Perhaps, an optimist might point out, the price of the CD did drop — relative to inflation over those following years. I don't know. But when AOL saw fit to flood our mailboxes with CDs to get online, it was clear that the cost to manufacture the compact disc certainly wasn't a factor in dropping the price of the music CD.

I'm too old fashioned in my understanding of business, capitalism. I always assumed that you priced a good based on what it cost to produce plus some reasonable amount of profit that would allow you a nice home and car. I assumed therefore that a downloadable eBook would be significantly cheaper than the same "pulp" book from the publisher that had to be manufactured from raw materials, printed, shipped....

2 comments

> I always assumed that you priced a good based on what it cost to produce plus some reasonable amount of profit that would allow you a nice home and car.

That is completely reasonable if you own and run your own business.

But most businesses aren't owned by the people running them. The owner doesn't care what happens, they just have $X and want that money to grow a small % every year. The way that's gonna happen is if the business they bought with that money grows a small % every year.

The board, the CEO, the managers, the VPs, they all work to make that % increase happen, whatever it takes. If they can't make it happen, they get fired. If they need to increase prices for that, that's what's going to happen. If they need to milk people, cut corners, move manufacturing overseas, whatever it takes, they will do it. If they don't, someone else will.

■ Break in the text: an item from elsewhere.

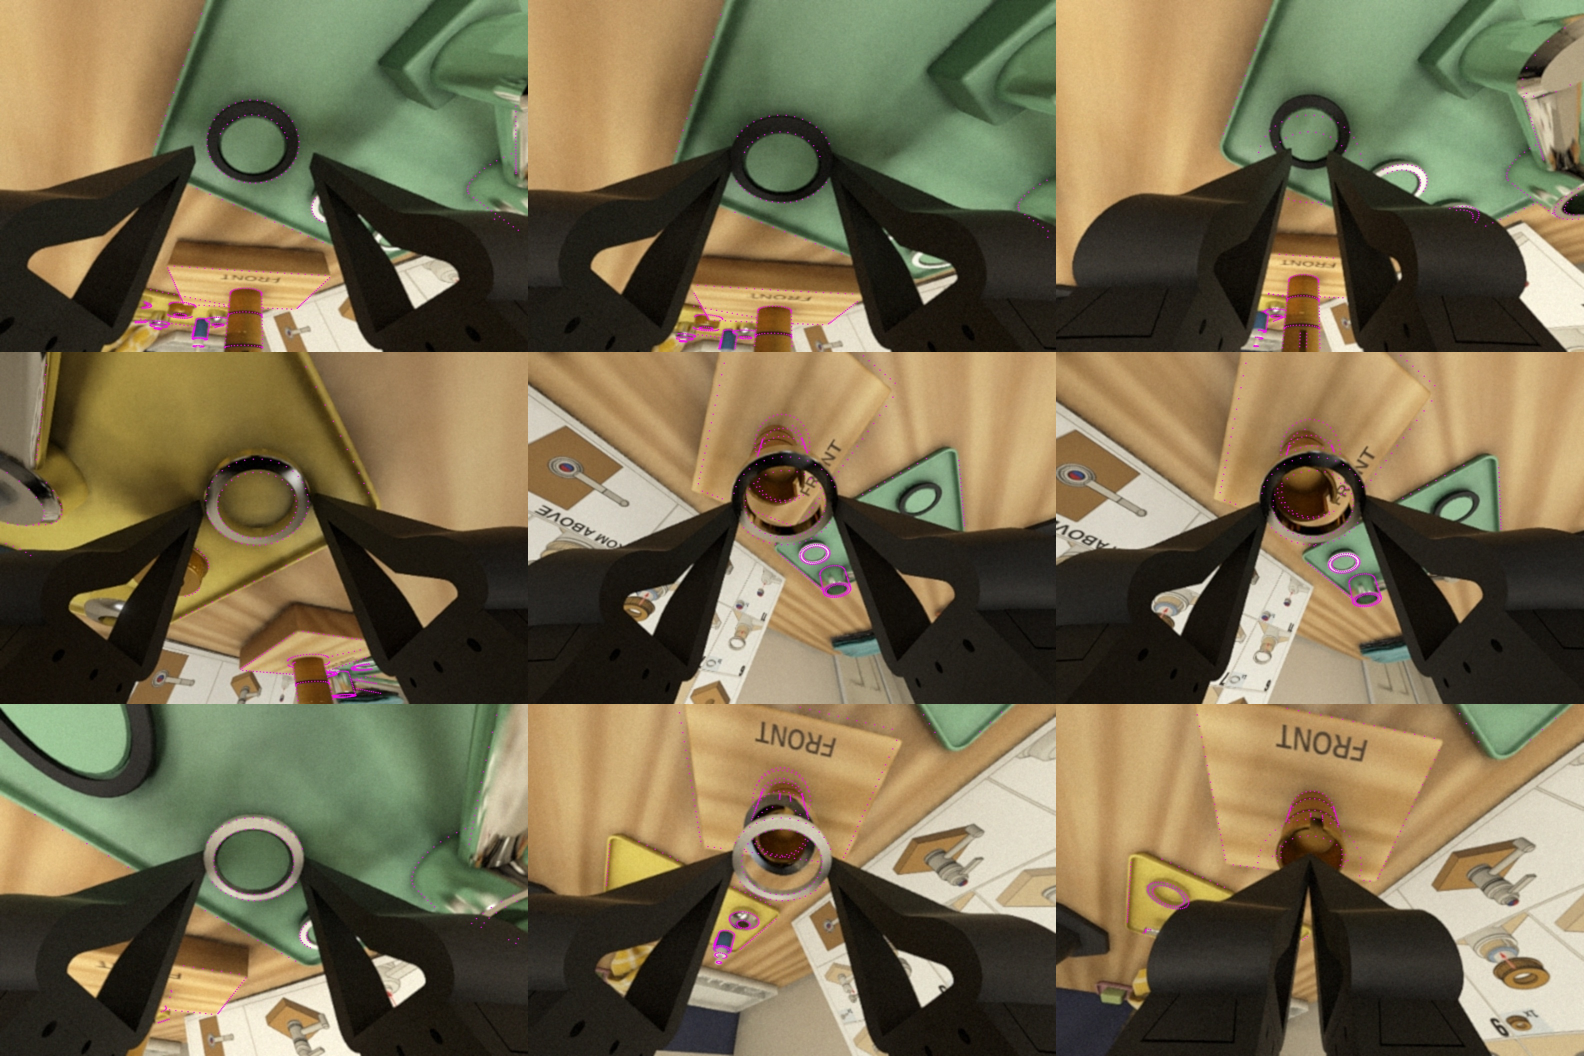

The owner's money must grow. And "owner" doesn't have to be some fat cat evil billionaire. It's also the retiree living off their 401K savings. It's the 20-year-old starting their contributions. It's the employee pension fund that is there to protect employees.

P.S. I'm positive none of this is news to you or anyone reading it, but I love talking about this sort of thing.

I resisted CD's for a long time, because I had great turntables collected up from yard sales.

What broke my reserve, back when, was the "cheap rack classical CD". They'd churn out cheap "collection" box sets that didn't sell, and then recycle them into $2 to $10 single CD issues for the cheap bin. Some of those were mastered off wire still, I'll swear it.